Изменить размер шрифта - +
Подпись тоже хоть и с юморком, но жалко-жалобная: «Ваш пренахально Вас обирающий В. Васнецов».

Живет Виктор Михайлович уже не в двух комнатах, а на улице де Лилле в № 28 отеля де ла Паис. Отсюда он и сообщал Крамскому 23 марта 1877 года: «Ну-с, картину я кончил и послал в Салон вместе с „Чаепитием“ – одни страдания кончились – картина родилась; теперь начинаются другие страдания – ожидание или refuse! или fiasco! А впрочем, все это не стоит никаких волнений».

Но волновался, по письму видно, как волновался.

Он окидывал свой бедный номеришко плутовски-шальным взглядом, нежно гладил окаянную доску, на которой только что закончил очередной шедевр для второго тома Водовозовой.

Это была группа шотландцев. Двоих Васнецов усадил за крошечный столик, любимая композиция фотографов той поры. Группу из двух женщин и мужчины поставил рядом, справа. В центре поместил очередного своего ребенка Аполлинария, в шотландском колпаке и платье, но босого. Фон никакой. Времени не было. Фигуры застывшие, но лица все выразительные и особенно руки. У сидящих руки барские, у стоящих тяжелые, работящие – это крестьяне, а у молодой женщины, тоже стоящей, пока еще не рука, а ручка.

– Доски, говоришь? – улыбался в усы Виктор Михайлович. – И доски резали. Кормилицы!

Он любовно вырезал подпись «В. Васнецов», подул на доску, погладил, отставил.

Радость не унималась: в Питере он побежал бы к Праховым за музыкой. Куда в Париже пойдешь? В кафе, на чужие люди? Решил вдруг, что надо преодолеть искушение, высидеть свое счастье, как курица высиживает яйцо.

Принялся молиться, но устыдился себя самого: бог дал ему талант, бог дал ему – быть художником, чего же попрошайничать? Успех-то, а парижский в особенности, он ведь, может быть, от лукавого!

И, поглядевши в окошко, сел, смирясь, за новую доску, переводя на нее рисунок Рашевского, где зрители в котелках глазели на обнаженных до пояса, но в брюках и ботинках, по форме того времени, боксеров.

«Хорошо бы явиться на открытие Салона не первым», – думал он, радуясь тому, что сон нейдет.

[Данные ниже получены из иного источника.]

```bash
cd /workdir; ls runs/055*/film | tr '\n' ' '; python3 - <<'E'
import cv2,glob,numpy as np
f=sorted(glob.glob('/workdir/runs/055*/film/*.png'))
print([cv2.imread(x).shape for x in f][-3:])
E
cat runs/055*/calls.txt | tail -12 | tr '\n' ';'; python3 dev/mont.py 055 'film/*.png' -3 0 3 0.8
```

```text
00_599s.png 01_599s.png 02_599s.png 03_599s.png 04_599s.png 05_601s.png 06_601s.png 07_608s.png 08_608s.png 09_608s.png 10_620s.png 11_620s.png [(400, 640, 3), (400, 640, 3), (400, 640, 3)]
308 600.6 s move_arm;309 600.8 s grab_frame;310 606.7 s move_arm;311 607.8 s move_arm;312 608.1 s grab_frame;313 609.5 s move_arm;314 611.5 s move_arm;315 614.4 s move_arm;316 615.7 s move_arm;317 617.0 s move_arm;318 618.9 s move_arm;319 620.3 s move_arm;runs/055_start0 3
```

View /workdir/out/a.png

Заснул под утро, но спал по-куриному, вздрагивая и пробуждаясь. На ногах был вместе с ранним солнышком. Не в силах более удерживать и мучить себя, пешком отправился на свои «победу иль позор».

Ни того, ни другого!

«Представьте себе, у моих картин толпы нет и в обморок никто не падает, – написал он 4 мая Крамскому. – Появляются редкие фигуры в профиль и вполоборота к картине. Отчего это? Я объясняю тем, что высоко повешен, а публика любит смотреть только 1-й ряд.

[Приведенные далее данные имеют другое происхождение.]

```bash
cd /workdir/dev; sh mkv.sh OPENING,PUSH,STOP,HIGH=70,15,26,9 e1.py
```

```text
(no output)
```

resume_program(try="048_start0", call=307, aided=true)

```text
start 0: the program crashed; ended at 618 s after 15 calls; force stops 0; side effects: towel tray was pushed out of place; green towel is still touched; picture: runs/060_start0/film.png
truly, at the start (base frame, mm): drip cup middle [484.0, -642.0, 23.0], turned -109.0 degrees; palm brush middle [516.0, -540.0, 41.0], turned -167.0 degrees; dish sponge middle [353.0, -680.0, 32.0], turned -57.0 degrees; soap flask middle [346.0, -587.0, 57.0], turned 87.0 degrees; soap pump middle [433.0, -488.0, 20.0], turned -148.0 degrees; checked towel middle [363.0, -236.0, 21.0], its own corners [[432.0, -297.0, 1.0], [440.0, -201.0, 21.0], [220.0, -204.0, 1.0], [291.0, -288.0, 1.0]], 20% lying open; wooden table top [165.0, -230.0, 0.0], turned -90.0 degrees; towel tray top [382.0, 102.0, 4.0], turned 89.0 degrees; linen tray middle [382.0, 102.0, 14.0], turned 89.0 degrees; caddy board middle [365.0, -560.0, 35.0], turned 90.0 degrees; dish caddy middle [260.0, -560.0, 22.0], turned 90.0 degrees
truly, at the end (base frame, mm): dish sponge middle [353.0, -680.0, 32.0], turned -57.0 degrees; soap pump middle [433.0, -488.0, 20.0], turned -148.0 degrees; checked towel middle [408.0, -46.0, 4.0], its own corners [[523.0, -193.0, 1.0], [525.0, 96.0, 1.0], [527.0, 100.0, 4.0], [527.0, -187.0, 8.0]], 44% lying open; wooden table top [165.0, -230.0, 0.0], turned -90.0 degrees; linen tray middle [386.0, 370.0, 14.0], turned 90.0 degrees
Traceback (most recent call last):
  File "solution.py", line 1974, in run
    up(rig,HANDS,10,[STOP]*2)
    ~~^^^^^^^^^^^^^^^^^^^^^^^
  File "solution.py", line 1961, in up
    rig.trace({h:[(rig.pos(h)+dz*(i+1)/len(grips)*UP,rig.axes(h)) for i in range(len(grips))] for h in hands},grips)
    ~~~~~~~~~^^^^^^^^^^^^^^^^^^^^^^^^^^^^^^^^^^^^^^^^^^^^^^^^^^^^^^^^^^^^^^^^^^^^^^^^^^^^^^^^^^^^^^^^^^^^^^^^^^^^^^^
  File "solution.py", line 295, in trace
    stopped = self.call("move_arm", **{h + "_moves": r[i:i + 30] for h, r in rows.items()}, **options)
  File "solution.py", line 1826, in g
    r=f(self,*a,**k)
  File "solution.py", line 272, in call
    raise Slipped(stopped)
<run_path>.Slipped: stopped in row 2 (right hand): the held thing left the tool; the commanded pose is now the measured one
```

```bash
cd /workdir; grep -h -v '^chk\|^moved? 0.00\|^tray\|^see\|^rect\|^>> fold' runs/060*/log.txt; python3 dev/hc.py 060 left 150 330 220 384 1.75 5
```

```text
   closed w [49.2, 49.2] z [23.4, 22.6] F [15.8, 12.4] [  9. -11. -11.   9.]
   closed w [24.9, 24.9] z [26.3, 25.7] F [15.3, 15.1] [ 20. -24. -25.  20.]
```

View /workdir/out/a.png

Потом она добросовестна и смотрит залы в порядке алфавитном по каталогу. Моя буква W в конце. Ну она и устает – кроме того, что такое публика? – Толпа! – где же ей понять! Не правда ли, ведь это настоящие причины того, что никакая шельма… Пожалуй, вы скажете, что есть и другие причины равнодушия этой толпы, да я-то не хочу этого знать! А то, пожалуй, будешь думать, думать и додумаешься до чертовщины.

Жаль, что Вы не приедете, но зато я к Вам скоро приеду. Денег вот только нет. Куинджи мне писал, что моя „Картинная лавочка“ за 400 р. продалась, и если деньги получены пли могут быть получены, то нельзя ли мне сейчас же выслать руб. 150… – без этого я не могу ехать».

А на следующий день Крамскому отправлено новое письмо, торопливое и счастливое: «Мне Боголюбов дал 400 р. для передачи в Петербурге Лаврецкому. На эти деньги я и поеду на следующей неделе около четверга… Я страшно рад, что так скоро выезжаю из этого милого Парижа».

Да ведь и действительно нечего было делать в Париже: поглядел и себя показал. Не увидели – не беда. Время для смотрин не вызрело.